PETA’s founder wants her skin to be made into a luxury handbag

In a new update to her last will and testament, Ingrid Newkirk has outlined plans to ship her severed flesh to Hermès and pieces of her intestine to Salt Bae

To work in fashion journalism is to be ambushed with sensationalist subject lines like “REVEALED: Taylor Swift’s favourite perfume is NOT what you’d expect,” and “Boohoo fashion EXPERTS reveal the most Instagrammable FESTIVALCORE trends.” But perhaps the most disconcerting of those emails arrived this afternoon when animal rights organisation PETA sent out a press blast detailing its founder’s last will and testament. “PETA President Bequeaths Skin to Hermès,” the subject line read, alongside a blood-curdling infographic outlining the different body parts that Ingrid Newkirk would donate to various brands, individuals, and the home office once she dies. 

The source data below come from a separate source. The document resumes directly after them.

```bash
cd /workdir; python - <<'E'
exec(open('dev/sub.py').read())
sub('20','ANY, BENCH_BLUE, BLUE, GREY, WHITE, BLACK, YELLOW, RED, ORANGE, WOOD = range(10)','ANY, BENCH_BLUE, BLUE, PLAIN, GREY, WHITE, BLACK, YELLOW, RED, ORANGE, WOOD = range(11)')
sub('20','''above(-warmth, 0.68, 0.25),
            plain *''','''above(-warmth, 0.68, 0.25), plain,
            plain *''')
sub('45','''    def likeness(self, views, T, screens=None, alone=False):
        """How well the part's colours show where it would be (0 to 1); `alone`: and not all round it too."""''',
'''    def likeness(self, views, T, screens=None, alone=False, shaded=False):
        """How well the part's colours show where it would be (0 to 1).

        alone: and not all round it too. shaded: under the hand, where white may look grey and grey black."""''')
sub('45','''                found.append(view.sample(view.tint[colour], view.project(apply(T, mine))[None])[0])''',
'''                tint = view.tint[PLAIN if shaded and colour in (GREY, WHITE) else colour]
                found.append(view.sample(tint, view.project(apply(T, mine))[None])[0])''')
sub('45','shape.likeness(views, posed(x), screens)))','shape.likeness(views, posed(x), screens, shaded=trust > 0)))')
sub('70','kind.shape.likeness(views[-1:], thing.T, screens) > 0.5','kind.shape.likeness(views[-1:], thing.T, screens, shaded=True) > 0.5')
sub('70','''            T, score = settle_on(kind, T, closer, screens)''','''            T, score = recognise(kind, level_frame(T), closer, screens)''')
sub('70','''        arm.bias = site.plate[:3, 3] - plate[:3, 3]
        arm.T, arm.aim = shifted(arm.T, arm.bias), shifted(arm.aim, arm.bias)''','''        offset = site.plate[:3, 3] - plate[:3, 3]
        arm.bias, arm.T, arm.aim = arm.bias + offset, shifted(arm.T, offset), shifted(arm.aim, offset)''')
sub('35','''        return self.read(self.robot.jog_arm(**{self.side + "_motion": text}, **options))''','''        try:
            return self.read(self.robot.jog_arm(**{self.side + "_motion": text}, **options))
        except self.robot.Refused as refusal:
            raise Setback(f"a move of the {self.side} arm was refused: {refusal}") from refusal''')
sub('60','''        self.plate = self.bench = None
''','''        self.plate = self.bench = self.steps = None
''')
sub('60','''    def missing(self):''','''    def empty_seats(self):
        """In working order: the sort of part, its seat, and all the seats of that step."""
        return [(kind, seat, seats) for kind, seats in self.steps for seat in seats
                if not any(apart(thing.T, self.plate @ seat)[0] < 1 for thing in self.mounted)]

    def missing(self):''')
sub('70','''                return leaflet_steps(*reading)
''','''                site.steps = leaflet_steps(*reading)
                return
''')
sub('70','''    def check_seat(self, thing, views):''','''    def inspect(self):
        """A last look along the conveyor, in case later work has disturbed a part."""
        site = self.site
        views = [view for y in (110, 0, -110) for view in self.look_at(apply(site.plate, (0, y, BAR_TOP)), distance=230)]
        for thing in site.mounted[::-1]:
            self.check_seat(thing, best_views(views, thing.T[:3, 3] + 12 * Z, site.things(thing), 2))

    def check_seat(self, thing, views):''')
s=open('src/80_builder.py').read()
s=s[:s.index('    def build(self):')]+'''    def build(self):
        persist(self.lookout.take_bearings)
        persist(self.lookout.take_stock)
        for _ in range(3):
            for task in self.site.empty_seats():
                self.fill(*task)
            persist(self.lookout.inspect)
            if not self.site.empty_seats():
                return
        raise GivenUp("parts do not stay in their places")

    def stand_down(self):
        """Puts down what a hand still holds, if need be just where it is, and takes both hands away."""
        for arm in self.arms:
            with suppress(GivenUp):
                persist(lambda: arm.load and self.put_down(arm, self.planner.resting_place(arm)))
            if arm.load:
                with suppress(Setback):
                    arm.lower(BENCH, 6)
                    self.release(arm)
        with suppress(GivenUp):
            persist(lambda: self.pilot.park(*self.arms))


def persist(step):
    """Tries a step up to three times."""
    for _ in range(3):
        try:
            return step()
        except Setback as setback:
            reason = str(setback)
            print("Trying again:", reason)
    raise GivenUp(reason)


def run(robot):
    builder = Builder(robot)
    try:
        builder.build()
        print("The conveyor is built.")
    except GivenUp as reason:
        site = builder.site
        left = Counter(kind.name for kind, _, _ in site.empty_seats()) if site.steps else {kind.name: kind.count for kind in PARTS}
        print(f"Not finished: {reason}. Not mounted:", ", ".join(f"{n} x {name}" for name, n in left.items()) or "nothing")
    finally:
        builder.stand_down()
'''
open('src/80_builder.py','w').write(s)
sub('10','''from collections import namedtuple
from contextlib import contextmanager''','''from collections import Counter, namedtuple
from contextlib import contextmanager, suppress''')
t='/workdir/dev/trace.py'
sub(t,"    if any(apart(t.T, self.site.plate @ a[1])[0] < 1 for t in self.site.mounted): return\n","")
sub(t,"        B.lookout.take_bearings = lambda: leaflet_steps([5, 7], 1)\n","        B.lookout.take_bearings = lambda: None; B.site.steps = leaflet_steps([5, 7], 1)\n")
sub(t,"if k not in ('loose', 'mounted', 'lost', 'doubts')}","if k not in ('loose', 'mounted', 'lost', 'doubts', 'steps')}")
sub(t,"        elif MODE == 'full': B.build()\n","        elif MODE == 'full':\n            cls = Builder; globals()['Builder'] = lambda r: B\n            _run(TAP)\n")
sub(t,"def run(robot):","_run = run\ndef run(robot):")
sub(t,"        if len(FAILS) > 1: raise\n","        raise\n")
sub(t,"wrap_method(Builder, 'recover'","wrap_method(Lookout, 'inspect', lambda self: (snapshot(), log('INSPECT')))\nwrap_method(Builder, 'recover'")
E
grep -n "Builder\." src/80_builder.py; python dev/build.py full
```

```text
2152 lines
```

Here is a non-exhaustive list of the beneficiaries: Hermès will receive a bag (or a belt) crafted out of Newkirk’s cured skin; Salt Bae will receive her intestines; The North Face will receive her foot; barbers Truefitt & Hill will receive a hairbrush made of her own hair; King Felipe VI of Spain will receive an ear; and Crufts will receive fragments of her trachea. The whole thing has been billed as the final effort in a lifelong fight against something called “speciesism”. Why be zoophobic when you can just request that your severed leg be displayed at the Grand National? Why support a human-supremacist system when you can make plans for your flesh to be fried “with onions” as part of a celebratory barbecue? ​​

According to Newkirk, the will ensures that her body “will be used to draw attention to needless animal suffering and exploitation”. It means the horrors of animal abuse – like the UK’s decision to resume animal testing for cosmetics will be writ onto her own flesh, savaged and grilled and sent off in vacuum-packed sandwich bags. It also means that PETA will continue to be as disturbing as possible in its efforts to court public attention long after her demise. But this final decree isn’t just an attempt to gorebait people into eating Quorn, it’s also a poignant document of a devoted Formula 1 fan. Towards the end of the will, Newkirk reveals that she would like pieces of her heart to be buried beneath the Hockenheim and Silverstone racetracks – those petrol-spluttering stadiums of CO2 emissions and burnt rubber – as a love letter to Michael Schumacher and Lewis Hamilton.